I know that’s easier said than done. But building an accommodating work culture and environment is a managerial choice. Organizations that seize this opportunity will attract top talent.
Is there something lost in the work from the culture of origin?
Bergstressor: I think remote work can be used successfully as a complement to in-person work. Companies are experimenting with what can be done in person and what can be done remotely, and I don’t think we have a general formula for success yet.
By working as part of a team, it is easier to build trust between colleagues in an in-person environment.
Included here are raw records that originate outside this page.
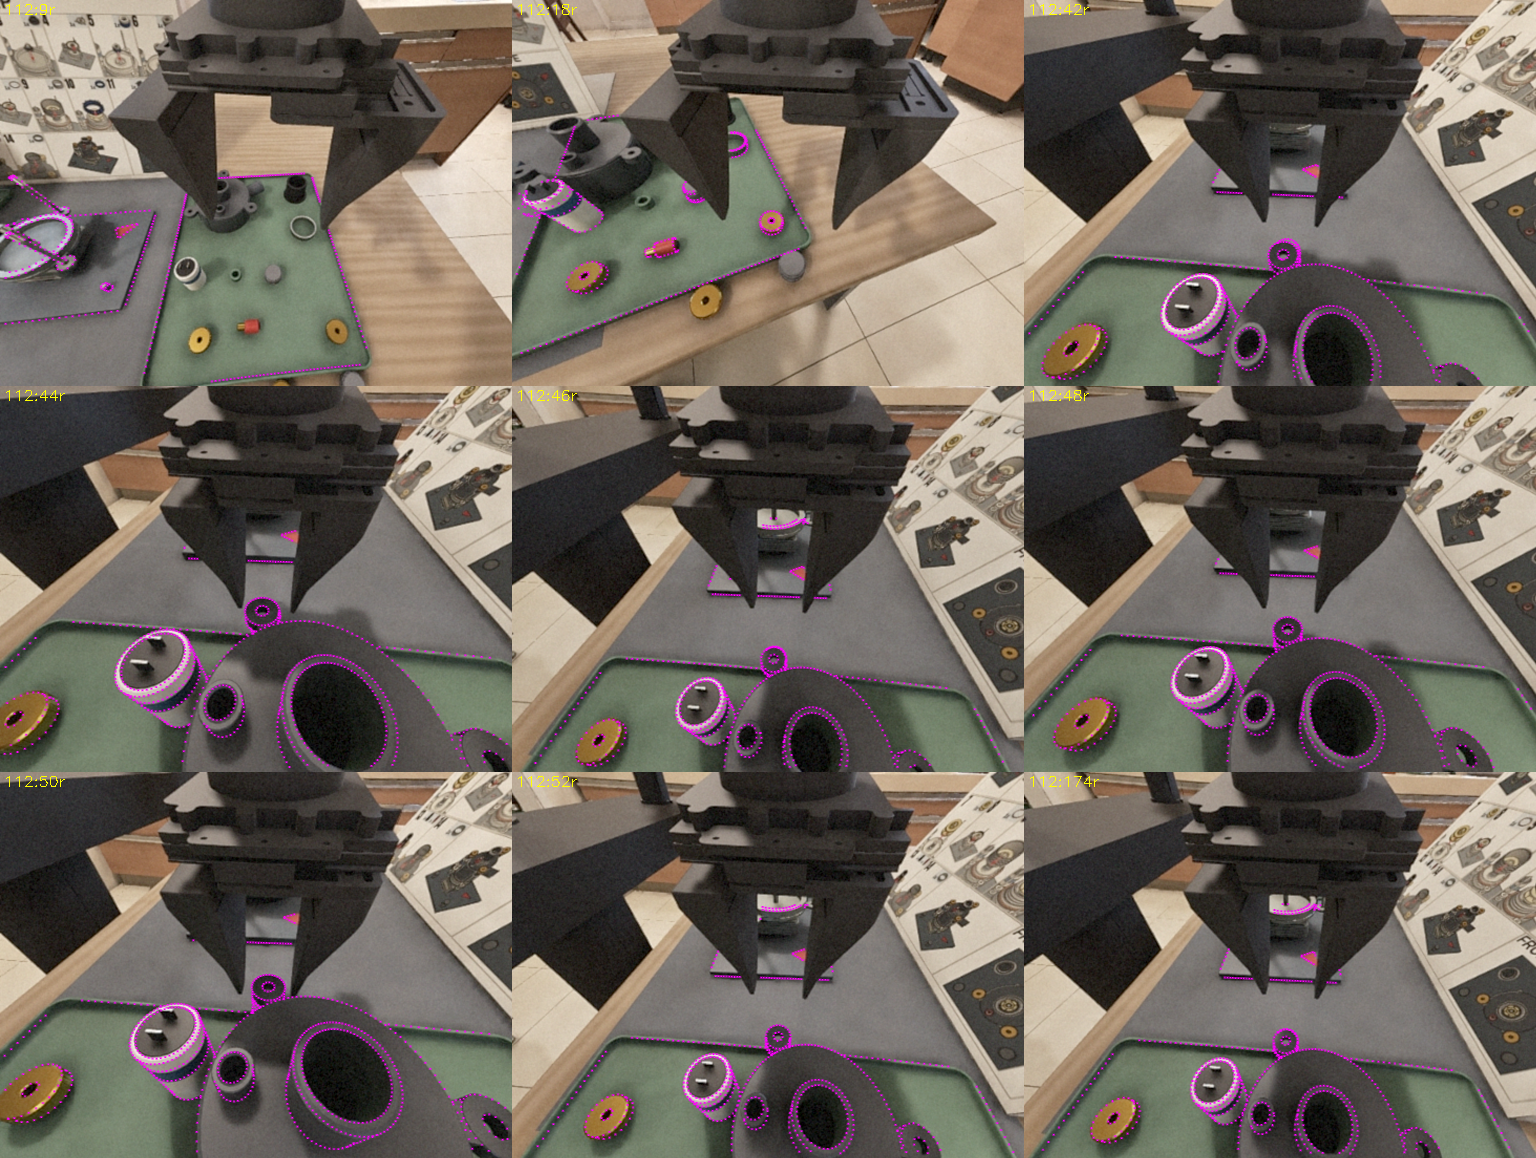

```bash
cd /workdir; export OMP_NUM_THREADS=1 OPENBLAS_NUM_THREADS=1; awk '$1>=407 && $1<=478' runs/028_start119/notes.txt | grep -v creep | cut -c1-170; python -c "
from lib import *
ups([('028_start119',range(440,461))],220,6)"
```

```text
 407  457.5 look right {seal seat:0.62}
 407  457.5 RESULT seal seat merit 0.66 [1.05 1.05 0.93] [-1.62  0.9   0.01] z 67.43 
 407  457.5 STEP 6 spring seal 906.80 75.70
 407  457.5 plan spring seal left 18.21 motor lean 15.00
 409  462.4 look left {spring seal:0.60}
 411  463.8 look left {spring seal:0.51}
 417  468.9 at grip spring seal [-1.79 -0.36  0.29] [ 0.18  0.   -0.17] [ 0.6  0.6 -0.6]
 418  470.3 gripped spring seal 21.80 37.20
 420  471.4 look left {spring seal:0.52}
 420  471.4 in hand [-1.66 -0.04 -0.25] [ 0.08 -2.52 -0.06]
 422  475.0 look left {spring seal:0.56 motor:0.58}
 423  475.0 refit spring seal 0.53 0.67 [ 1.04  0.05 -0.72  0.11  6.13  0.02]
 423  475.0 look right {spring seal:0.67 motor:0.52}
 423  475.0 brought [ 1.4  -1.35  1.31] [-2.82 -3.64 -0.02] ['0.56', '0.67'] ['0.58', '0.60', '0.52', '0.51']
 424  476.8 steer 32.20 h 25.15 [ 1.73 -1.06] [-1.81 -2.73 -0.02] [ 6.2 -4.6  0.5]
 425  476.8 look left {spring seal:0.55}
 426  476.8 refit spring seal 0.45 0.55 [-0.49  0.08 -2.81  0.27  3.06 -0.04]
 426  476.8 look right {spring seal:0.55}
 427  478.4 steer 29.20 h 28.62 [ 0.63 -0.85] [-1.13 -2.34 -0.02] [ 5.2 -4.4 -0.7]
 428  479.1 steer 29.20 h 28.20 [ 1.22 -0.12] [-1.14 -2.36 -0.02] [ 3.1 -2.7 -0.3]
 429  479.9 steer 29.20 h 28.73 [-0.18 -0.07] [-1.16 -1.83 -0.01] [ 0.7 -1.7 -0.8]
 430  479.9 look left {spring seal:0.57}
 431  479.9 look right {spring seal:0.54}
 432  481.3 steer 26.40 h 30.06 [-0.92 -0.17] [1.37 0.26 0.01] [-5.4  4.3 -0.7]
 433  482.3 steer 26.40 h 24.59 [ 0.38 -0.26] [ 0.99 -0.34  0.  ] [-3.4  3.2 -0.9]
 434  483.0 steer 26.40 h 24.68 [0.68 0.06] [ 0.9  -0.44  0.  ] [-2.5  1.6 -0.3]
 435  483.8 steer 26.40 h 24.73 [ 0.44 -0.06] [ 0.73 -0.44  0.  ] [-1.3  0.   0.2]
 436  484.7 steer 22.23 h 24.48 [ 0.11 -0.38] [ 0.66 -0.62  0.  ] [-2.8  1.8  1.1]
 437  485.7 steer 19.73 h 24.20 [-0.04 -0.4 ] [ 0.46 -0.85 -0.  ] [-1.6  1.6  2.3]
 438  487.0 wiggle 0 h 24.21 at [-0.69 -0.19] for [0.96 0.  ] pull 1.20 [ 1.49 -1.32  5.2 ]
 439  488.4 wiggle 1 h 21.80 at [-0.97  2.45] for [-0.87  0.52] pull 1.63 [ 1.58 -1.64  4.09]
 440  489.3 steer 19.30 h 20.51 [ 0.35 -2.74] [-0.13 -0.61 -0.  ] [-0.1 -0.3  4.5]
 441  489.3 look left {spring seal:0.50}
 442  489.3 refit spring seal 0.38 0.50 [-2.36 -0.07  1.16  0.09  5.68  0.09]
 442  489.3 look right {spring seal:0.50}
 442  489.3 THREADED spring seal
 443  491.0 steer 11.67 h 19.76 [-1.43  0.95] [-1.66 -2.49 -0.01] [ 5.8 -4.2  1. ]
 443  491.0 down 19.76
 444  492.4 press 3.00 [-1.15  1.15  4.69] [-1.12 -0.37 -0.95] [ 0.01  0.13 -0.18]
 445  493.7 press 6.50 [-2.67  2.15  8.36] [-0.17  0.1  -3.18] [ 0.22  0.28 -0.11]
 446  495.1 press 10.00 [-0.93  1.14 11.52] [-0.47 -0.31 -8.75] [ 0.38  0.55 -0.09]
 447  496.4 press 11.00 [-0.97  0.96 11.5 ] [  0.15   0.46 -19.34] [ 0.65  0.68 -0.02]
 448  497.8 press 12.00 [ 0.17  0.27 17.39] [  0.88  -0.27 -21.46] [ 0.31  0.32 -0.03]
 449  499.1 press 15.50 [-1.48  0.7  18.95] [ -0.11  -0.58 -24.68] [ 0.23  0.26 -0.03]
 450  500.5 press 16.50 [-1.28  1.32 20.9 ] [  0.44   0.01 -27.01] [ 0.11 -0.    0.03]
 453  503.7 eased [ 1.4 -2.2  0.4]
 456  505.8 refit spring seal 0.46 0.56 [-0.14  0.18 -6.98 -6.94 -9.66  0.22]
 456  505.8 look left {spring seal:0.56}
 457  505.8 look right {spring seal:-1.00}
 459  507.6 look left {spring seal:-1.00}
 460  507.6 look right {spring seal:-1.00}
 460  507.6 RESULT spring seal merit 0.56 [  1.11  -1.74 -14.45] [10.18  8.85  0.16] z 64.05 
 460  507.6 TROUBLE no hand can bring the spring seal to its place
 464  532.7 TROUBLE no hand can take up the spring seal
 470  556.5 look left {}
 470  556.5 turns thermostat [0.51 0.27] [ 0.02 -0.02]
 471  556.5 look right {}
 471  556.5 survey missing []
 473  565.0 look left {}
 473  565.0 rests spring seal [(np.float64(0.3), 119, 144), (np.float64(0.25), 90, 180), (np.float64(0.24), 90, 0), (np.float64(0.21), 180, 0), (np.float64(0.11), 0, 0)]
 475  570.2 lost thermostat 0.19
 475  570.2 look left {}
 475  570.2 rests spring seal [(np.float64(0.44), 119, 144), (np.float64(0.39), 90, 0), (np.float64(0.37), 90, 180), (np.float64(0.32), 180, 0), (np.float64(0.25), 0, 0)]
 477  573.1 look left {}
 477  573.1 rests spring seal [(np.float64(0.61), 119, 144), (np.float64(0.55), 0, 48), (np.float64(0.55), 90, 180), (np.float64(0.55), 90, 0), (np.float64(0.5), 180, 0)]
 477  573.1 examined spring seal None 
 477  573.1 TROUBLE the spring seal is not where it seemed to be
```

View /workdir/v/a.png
If your team was built before the pandemic, there’s no need to develop that trust, because it already exists.
There is a tension between the interests of seniors, who often want to do what is best for them, and new generations of employees, for example our recent graduates, who benefit from these in-person experiences. In-person interaction is helpful for mentoring and building new relationships.
I think a certain amount of experimentation is needed to figure out what works well. A corporate environment can even be 90% virtual; many interactions do not need to take place in person. But I suspect that some in-person presence will continue to be useful in an increasingly virtual world.
Do you think “working from home” is as effective as working in person?
Namini: I think from a cost perspective, a hybrid format works better. I don’t think companies should continue to work in expensive offices, even though some professions have no choice but to meet in person. Health care, laboratory research and manufacturing come to mind. People are more efficient when working from a zoom on their desktop, even if they are not physically in an office. This flexibility and the reduction in travel time and costs allow people to put in more hours at work.
We also saw a new speed. In the past, if a meeting was held at 10 a.m., people would engage in small talk and end up wandering around the office. Now, if a meeting is at 10 a.m., people join and start on time. It’s productive and with more participants whose image is conveyed to all, people are more engaged, more attentive and offer more to the discussion. Private chats can still take place via direct chats as well as a chat broadcast to all participants.
Personally, I like coming to the office because I’m dealing with distractions at home, like the TV, the dog, and the fridge. But if people feel they are producing higher quality work from home, they should have that opportunity. For me, flexibility is what I value and the quality of my interaction with others during office hours, classes and general meetings seems better.
We’re getting to a point where work-life balance is as valuable as pay. I tell my students to join a company that treats you like a person rather than a commodity. If the job is done, employers shouldn’t worry about the location. I think it takes confidence, maturity and resources to manage this modality, but anything that improves the quality of life for human beings and improves economic productivity should be encouraged.